Id. Therefore, the issue in McCoy is of no relevance to the present issue of whether or not a
trial court is required to inform a defendant, prior to testifying, that he or she has a right to testify
or not to testify on his or her own behalf at trial. We therefore find that McCoy is inapplicable
to the instant matter.
{¶14} We note that appellant’s arguments have been previously addressed, and rejected,
by the Ohio Supreme Court in State v. Bey, 85 Ohio St.3d 487, 709 N.E.2d 484 (1999).
“Generally, the defendant’s right to testify is regarded both as a fundamental and a personal right
that is waivable only by an accused.” Id. at 499. “[A] trial court is not required to conduct an
inquiry with the defendant concerning the decision whether to testify in his [or her] defense.”
(Emphasis deleted.) Id. See State v. Harrison, 8th Dist. Cuyahoga No. 93132,
2010-Ohio-2778, ¶ 44. Accordingly, because “a trial court is not required to advise a defendant
of his [or her] right to testify, the trial court’s failure to do so cannot constitute error.” Bey at
500.
{¶15} In the instant matter, we find nothing in the record that suggests appellant wanted
to testify and his counsel refused to allow him to testify. Nor do we find anything within the
record to suggest that appellant was unaware of his right to testify. Furthermore, nothing in the
record suggests that appellant’s counsel failed to advise him of his right to testify.
{¶16} To the extent that appellant argues that he suffers from a low IQ and “it would have
been even more essential that the court ensure he understood his trial rights and the nature of
what he was waiving,” we find no merit to this argument. Pursuant to R.C. 2945.37(B), “[i]n a
criminal action in a court of common pleas, * * * the court, prosecutor, or defense may raise the
issue of the defendant’s competence to stand trial. If the issue is raised before the trial has
commenced, the court shall hold a hearing on the issue as provided in this section.” “A
defendant is presumed to be competent and has the burden of proving his incompetency by a
preponderance of the evidence.” State v. McNeir, 8th Dist. Cuyahoga No. 105417,
2018-Ohio-91, ¶ 23, citing State v. Williams, 23 Ohio St.3d 16, 28, 490 N.E.2d 906 (1986).
Therefore, a defendant is incompetent if he “is incapable of understanding the nature and
objective of the proceedings against [him] or of assisting in [his] defense.” R.C. 2945.37(G).
{¶17} We find that the issue of appellant’s competency was not properly raised by his
counsel, and we find no evidence of his incompetency within the record. Moreover, we note
that the trial court in this case actually did instruct appellant regarding his right to testify. The
following exchange occurred between the trial court and appellant at the close of the state’s case
in chief:
THE COURT: Okay. All right. So then why don’t I ask you,
[appellant’s counsel] as this is the [s]tate’s last witness, if you know whether or not [appellant] intends to testify.

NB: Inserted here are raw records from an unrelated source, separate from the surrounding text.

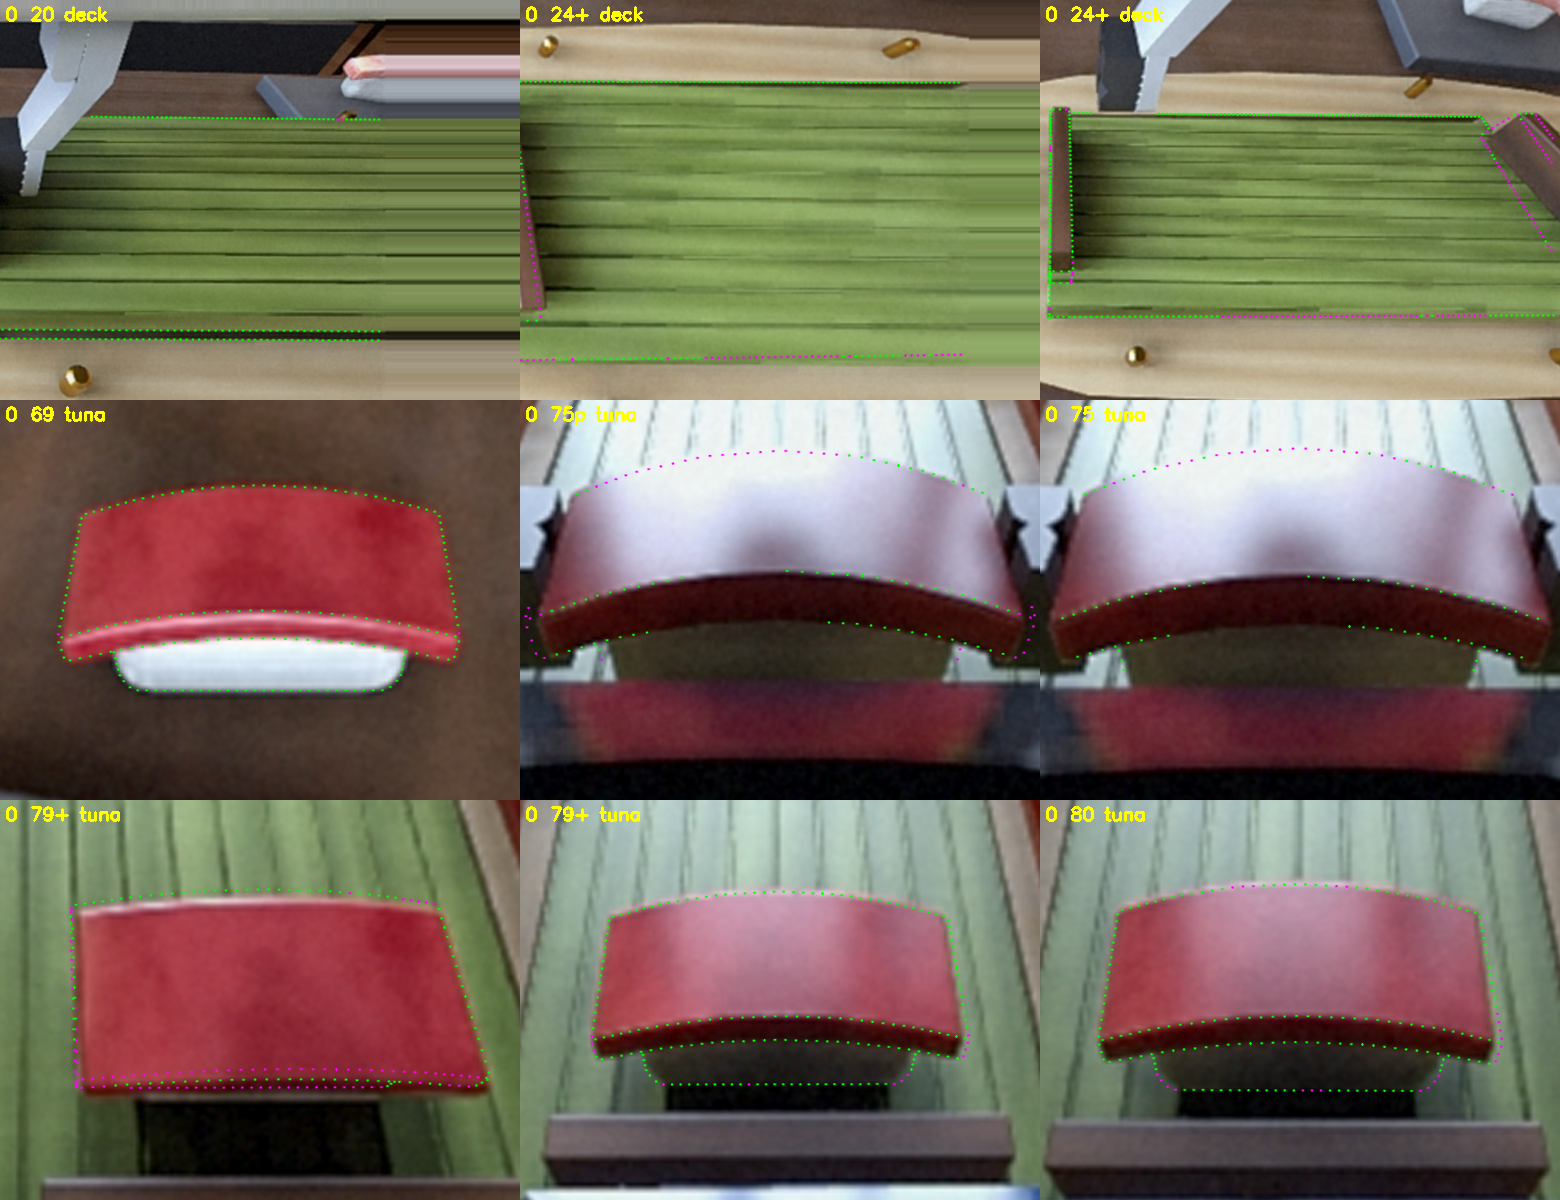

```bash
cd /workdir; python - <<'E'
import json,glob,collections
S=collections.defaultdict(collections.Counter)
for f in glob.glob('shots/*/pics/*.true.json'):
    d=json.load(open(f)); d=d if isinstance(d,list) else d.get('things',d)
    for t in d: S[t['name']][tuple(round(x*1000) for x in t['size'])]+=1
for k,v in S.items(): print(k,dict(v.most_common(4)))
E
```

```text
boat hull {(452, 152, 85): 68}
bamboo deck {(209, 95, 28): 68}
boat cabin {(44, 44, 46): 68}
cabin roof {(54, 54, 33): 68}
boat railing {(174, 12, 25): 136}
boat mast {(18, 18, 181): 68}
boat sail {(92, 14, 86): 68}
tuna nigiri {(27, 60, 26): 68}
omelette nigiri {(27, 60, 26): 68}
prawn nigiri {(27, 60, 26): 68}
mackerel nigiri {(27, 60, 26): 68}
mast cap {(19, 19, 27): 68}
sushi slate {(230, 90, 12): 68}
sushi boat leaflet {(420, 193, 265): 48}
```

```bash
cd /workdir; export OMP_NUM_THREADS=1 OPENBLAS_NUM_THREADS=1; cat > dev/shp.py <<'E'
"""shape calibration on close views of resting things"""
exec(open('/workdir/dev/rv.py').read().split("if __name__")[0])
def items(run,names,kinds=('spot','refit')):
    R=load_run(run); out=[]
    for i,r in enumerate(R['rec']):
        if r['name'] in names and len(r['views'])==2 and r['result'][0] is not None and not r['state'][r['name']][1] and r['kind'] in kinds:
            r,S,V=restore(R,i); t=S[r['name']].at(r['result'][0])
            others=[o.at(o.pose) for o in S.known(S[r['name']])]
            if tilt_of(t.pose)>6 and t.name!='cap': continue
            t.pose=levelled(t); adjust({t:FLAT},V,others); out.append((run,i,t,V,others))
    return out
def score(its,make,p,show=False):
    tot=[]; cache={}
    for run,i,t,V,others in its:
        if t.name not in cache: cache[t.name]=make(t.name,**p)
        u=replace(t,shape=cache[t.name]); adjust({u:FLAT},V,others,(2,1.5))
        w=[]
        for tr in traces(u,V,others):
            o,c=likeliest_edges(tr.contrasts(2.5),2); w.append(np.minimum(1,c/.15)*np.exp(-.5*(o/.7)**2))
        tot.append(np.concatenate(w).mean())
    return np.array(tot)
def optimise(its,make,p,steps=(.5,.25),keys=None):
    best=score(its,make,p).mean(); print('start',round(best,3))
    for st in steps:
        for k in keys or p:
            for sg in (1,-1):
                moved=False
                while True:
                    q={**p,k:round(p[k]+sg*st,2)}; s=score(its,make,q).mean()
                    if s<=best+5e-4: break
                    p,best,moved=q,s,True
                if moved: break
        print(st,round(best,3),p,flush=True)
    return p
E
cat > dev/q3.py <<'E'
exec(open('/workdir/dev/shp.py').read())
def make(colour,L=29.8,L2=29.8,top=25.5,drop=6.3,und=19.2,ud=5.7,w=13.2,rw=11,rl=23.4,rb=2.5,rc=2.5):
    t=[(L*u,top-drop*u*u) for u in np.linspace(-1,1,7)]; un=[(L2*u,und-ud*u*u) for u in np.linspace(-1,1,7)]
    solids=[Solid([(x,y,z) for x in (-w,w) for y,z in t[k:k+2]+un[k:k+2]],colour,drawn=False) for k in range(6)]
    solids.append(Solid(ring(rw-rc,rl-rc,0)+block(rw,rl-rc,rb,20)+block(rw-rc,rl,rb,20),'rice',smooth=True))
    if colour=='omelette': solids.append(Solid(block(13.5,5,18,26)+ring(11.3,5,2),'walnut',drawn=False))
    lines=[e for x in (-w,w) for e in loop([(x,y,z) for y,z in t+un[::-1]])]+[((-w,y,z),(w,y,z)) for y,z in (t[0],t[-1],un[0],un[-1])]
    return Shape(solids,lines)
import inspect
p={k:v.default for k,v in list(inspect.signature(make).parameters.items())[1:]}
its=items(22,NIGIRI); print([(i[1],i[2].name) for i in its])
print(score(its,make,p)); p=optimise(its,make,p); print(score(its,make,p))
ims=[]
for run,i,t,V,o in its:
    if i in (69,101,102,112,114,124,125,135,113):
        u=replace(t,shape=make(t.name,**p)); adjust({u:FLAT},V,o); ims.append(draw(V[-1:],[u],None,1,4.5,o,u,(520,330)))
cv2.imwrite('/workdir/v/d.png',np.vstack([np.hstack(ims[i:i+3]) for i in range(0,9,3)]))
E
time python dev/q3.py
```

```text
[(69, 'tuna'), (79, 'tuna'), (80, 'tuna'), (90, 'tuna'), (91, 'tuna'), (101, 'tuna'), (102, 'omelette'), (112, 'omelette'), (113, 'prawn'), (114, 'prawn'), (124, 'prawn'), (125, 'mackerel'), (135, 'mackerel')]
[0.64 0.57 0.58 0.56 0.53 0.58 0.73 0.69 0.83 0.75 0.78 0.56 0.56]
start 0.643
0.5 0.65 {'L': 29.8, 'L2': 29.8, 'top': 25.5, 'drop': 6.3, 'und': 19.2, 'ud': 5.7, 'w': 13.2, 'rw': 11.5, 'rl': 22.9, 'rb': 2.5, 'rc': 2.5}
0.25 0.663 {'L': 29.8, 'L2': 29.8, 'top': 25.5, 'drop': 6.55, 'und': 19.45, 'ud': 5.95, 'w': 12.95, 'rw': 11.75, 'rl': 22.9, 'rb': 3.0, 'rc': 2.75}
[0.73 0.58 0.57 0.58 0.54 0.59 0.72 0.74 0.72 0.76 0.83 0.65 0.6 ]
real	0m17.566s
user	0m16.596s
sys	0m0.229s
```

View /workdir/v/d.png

[Appellant’s counsel]: I discussed the matter with [appellant], as well as his parents, [j]udge, and he does not wish to testify at this time.

THE COURT: Okay. Now, you had ample time to talk to him about whether or not he wishes to testify?

[Appellant’s counsel]: That is correct.

THE COURT: All right. So, [appellant] you have had an opportunity to speak to your lawyer about whether or not you wish to testify in this case?

[Appellant]: Yes, your Honor.

THE COURT: And is it your decision that you do not wish to testify?

[Appellant]: Yes, your Honor.

THE COURT: Okay. And have you had enough time to talk to your lawyer about whether or not you wish to testify?

[Appellant]: Yes, your Honor.

THE COURT: And do you need any additional time?

[Appellant]: Yes — I mean, no, your Honor.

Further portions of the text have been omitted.